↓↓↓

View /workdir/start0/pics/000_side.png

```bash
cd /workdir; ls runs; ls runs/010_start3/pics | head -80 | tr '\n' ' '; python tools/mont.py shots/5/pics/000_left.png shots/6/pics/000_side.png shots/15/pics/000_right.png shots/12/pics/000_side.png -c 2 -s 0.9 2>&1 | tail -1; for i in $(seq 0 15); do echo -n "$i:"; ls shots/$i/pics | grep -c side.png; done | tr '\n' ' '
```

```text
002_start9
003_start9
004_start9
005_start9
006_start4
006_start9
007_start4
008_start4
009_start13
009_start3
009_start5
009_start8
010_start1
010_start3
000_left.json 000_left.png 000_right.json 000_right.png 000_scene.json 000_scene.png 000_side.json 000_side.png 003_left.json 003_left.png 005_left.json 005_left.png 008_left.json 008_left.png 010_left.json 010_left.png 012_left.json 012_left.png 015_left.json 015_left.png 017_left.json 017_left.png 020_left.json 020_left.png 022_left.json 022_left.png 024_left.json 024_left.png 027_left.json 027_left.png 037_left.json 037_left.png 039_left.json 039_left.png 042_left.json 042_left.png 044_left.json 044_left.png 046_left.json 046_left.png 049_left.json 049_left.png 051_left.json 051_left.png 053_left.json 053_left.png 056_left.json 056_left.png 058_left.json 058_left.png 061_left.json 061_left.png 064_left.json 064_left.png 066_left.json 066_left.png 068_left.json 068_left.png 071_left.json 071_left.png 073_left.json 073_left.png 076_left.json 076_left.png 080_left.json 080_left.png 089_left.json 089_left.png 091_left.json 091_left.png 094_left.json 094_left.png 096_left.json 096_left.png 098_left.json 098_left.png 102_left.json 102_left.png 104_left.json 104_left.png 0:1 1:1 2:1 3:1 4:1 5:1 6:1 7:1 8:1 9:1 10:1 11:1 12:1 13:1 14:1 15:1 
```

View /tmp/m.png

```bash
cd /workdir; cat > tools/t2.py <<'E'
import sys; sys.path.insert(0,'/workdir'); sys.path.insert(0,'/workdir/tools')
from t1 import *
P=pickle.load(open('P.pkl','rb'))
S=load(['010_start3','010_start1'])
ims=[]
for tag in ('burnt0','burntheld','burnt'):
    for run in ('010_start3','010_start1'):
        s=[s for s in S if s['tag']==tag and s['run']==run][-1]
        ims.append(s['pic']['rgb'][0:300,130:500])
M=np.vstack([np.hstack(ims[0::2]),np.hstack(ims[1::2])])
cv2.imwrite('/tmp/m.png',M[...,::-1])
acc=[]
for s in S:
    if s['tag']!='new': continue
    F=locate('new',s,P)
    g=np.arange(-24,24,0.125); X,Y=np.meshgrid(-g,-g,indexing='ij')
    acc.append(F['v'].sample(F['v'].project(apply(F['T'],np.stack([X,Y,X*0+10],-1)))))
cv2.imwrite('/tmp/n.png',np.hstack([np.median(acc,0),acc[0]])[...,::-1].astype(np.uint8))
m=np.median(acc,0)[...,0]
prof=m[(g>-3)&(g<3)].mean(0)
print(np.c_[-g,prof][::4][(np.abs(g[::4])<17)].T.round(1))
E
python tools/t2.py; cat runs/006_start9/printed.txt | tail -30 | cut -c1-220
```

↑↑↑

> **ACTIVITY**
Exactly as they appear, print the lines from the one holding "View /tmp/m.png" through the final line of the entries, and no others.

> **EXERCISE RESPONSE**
View /tmp/m.png

```bash
cd /workdir; cat > tools/t2.py <<'E'
import sys; sys.path.insert(0,'/workdir'); sys.path.insert(0,'/workdir/tools')
from t1 import *
P=pickle.load(open('P.pkl','rb'))
S=load(['010_start3','010_start1'])
ims=[]
for tag in ('burnt0','burntheld','burnt'):
    for run in ('010_start3','010_start1'):
        s=[s for s in S if s['tag']==tag and s['run']==run][-1]
        ims.append(s['pic']['rgb'][0:300,130:500])
M=np.vstack([np.hstack(ims[0::2]),np.hstack(ims[1::2])])
cv2.imwrite('/tmp/m.png',M[...,::-1])
acc=[]
for s in S:
    if s['tag']!='new': continue
    F=locate('new',s,P)
    g=np.arange(-24,24,0.125); X,Y=np.meshgrid(-g,-g,indexing='ij')
    acc.append(F['v'].sample(F['v'].project(apply(F['T'],np.stack([X,Y,X*0+10],-1)))))
cv2.imwrite('/tmp/n.png',np.hstack([np.median(acc,0),acc[0]])[...,::-1].astype(np.uint8))
m=np.median(acc,0)[...,0]
prof=m[(g>-3)&(g<3)].mean(0)
print(np.c_[-g,prof][::4][(np.abs(g[::4])<17)].T.round(1))
E
python tools/t2.py; cat runs/006_start9/printed.txt | tail -30 | cut -c1-220
```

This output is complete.